48 research outputs found
Fire Effects on Soil Properties: Amending Post-Fire Soils with Native Microbial Communities and Biochar to Improve Sagebrush Performance
Within the sagebrush steppe, fire has been shown to affect biogeochemical properties and the microbial community composition in soils. However, there is uncertainty about the magnitude and direction of these effects, since they vary by sites that differ in abiotic and biotic conditions. Moreover, differences in post-fire management strategies are likely to mediate the effect of fire on soil properties, thus further compounding this uncertainty. Any changes in soil biogeochemical properties following fire can prevent successful restoration of Artemisia tridentata sp. wyomingensis (sagebrush), leading to variable outcomes of restoration success in the sagebrush steppe. Previous research has shown that addition of native soil microbes and biochar can improve ecosystem restoration efforts, but the effects of these soil amendments on post-fire soil properties and sagebrush performance across sites are uncertain.

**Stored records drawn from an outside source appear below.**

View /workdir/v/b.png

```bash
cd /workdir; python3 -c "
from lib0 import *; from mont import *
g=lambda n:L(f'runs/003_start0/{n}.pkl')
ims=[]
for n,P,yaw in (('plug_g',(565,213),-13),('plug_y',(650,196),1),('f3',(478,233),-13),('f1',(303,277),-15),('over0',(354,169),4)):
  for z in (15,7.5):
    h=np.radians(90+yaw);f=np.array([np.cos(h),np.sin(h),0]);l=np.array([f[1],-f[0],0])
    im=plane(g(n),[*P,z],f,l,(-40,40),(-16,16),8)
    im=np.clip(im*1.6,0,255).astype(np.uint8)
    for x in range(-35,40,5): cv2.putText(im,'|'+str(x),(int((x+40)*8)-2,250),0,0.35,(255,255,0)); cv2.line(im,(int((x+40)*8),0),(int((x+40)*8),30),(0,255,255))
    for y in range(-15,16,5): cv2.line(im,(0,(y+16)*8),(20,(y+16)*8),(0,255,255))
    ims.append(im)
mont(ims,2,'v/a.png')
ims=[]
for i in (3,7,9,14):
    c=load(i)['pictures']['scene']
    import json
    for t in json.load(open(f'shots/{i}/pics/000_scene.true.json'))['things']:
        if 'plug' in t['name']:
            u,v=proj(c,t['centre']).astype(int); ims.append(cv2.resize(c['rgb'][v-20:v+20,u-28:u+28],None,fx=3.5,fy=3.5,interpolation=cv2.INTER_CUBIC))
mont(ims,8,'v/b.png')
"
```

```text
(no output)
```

With this study, I investigated how fire impacts soil properties (i.e., soil organic matter (SOM), soil structure, carbon (C) and nitrogen (N) concentrations, soil pH, net mineral N, microbial richness and composition) at a variety of sites that differ in time since exposure to fire, post-fire plant communities, and post-fire site management. I then implemented a greenhouse study to evaluate how amending soils with native microbial community inocula and biochar impact soil properties of the post-burn sites and sagebrush germination and growth. Taken together, these findings capture the influences of multiple fires and separate management strategies on soil properties, and how certain soil amendments may redirect soil recovery to aid in sagebrush restoration.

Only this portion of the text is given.